Book Review – The Frugal Superpower

Joanna Schroeder

This week I read the book “The Frugal Superpower,” by Michael Mandelbaum. For much of the beginning, I couldn’t quite figure out what this book had to do with energy. But I kept on going and was rewarded by some true insights as to other good reasons why reducing our dependence on Middle Eastern oil can help our country out of some if its current mess.

In the book, Mandelbaum takes on the challenge of laying out why America’s expansive foreign policy is coming to an end and the consequences of such an action. Let’s face it, America needs to tighten it’s purse strings – the country has phenomenal deficits, is still trying to recover from a financial crash and its entitlement programs such as Social Security, are running out of money. So what should go by the wayside? America’s underwriting of global security that dates back to the 1940s.

Mandelbaum is not naive to what could happen when the U.S. stops fighting the wars of others, but he is also very aware of what will happen if the U.S. continues to fight all the wars of others. It will put our “Superpower” status in more jeopardy. Whereas realigning our foreign policy could actually strengthen our position.

The war in Iraq is over oil – a commodity that our country cannot live without.

Mandelbaum writes, “Because the United States accounts for so much of the world’s oil usage, a major reduction in American consumption could lower overall consumption enough to reduce the global price of the commodity. This would decrease the money accruing to the governments that depend heavily, in some cases almost exclusively, on the sale of oil to finance their operations. Iran is one such country. The sale of oil account for 80 percent of its annual revenue.

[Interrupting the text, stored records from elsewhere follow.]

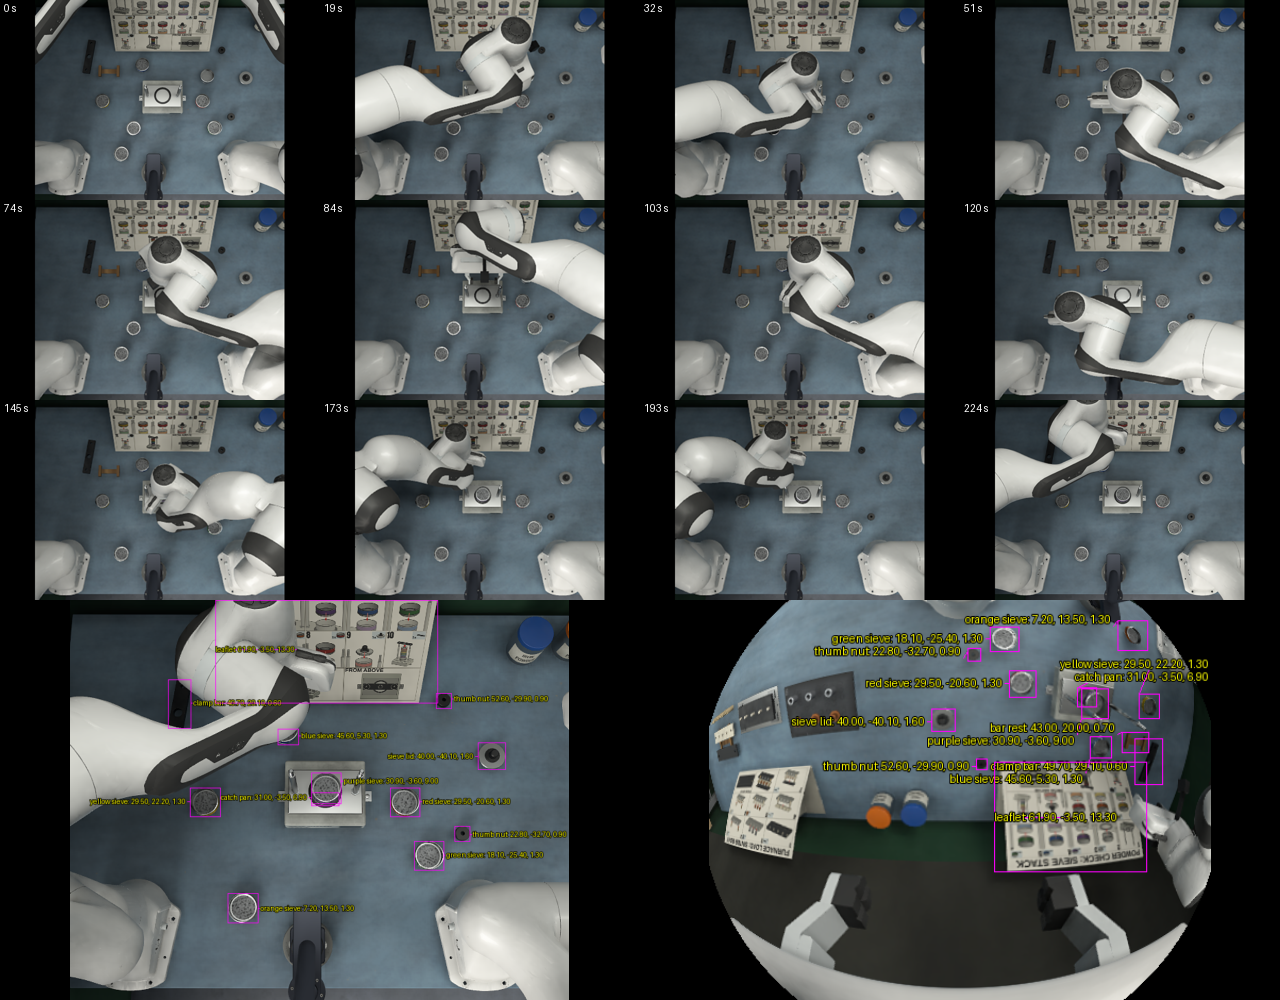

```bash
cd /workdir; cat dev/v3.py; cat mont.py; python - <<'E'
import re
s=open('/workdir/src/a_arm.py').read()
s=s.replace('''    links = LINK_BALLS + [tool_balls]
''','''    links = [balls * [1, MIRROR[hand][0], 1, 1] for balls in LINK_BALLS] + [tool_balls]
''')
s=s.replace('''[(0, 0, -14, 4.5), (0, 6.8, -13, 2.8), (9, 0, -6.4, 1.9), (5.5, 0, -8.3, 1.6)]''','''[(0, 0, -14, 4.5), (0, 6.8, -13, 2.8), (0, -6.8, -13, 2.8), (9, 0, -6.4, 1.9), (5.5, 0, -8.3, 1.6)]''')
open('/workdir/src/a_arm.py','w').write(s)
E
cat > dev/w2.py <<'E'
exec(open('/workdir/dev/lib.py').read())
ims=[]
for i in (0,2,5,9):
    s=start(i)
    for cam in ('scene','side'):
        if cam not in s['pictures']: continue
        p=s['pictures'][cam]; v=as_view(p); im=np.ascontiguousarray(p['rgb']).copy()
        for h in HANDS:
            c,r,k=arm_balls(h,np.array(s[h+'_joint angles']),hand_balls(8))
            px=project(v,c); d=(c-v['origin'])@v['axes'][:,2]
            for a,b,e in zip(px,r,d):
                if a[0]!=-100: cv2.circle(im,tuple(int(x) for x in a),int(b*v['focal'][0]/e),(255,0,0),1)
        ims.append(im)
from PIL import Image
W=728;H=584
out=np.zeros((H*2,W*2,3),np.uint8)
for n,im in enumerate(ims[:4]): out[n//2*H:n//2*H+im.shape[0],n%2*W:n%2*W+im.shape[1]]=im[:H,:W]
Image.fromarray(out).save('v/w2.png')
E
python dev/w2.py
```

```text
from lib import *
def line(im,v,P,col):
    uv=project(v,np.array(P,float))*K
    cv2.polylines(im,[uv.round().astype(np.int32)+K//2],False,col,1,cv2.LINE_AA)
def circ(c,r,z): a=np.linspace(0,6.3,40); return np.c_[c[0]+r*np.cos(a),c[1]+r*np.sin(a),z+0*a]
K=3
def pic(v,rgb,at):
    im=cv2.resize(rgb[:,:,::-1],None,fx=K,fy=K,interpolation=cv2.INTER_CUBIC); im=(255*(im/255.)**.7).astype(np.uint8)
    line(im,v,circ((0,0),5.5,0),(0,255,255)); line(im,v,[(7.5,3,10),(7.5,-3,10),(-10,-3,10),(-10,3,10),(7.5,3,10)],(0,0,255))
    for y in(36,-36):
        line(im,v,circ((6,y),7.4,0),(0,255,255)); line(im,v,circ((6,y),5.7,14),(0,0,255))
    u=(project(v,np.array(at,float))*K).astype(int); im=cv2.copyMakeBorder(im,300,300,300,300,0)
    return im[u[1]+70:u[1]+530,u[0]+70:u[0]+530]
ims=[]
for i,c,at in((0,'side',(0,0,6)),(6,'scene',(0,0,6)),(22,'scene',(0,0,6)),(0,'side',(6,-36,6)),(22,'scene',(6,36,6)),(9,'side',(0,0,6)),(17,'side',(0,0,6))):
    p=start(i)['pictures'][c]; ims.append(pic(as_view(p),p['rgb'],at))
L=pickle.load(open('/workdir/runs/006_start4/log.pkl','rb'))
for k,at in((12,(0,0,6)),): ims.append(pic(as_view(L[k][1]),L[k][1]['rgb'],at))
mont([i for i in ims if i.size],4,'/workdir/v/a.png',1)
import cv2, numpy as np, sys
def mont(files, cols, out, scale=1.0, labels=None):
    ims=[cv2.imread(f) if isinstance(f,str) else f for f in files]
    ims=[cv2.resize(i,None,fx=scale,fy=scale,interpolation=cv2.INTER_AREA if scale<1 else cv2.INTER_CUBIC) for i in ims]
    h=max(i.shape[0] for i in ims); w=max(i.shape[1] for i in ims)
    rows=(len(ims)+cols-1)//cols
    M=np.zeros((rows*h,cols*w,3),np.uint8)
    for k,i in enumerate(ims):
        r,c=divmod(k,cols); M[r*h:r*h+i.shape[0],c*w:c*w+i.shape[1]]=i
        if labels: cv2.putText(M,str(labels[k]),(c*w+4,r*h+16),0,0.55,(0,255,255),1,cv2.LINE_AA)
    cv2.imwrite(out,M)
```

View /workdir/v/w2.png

Reducing the income of the Islamic Republic would give its rulers less money to spend on the policies that threaten the rest of the region and the world….Restricting the stream of Iranian oil revenue would have an even more powerful effect on the regime: It would undermine its internal stability.”

Mandelbaum continues by explaining another benefit of reduced oil on Middle Eastern policies – the less the world relies on oil, and therefore the less it relies on oil from that region, the less important to the rest of the world the region will be. Ultimately, he concludes that the reduction of oil qualifies as the single most important thing the U.S. can do to achieve its international goals.

So what should happen in this new age of scarcity? Mandelbaum lays out a strategy of containment that includes moving to renewable energies in addition to oil and lobbies for a substantial tax on gasoline. This tax would lessen oil use, spur growth in renewable energy so it can be economically competitive and demonstrate that America has the wherewithal to address a major problem.

He concludes, “It would demonstrate, finally, that the United States is capable of taking steps to deal with an issue that affects the entire world. It would offer, that is, a vivid example of American global leadership.”

This book offers the best case I have ever seen that oil is a major risk to American security and presents it in a way that a true politician, worried about foreign relations, cannot deny why our country needs to move to renewable energy.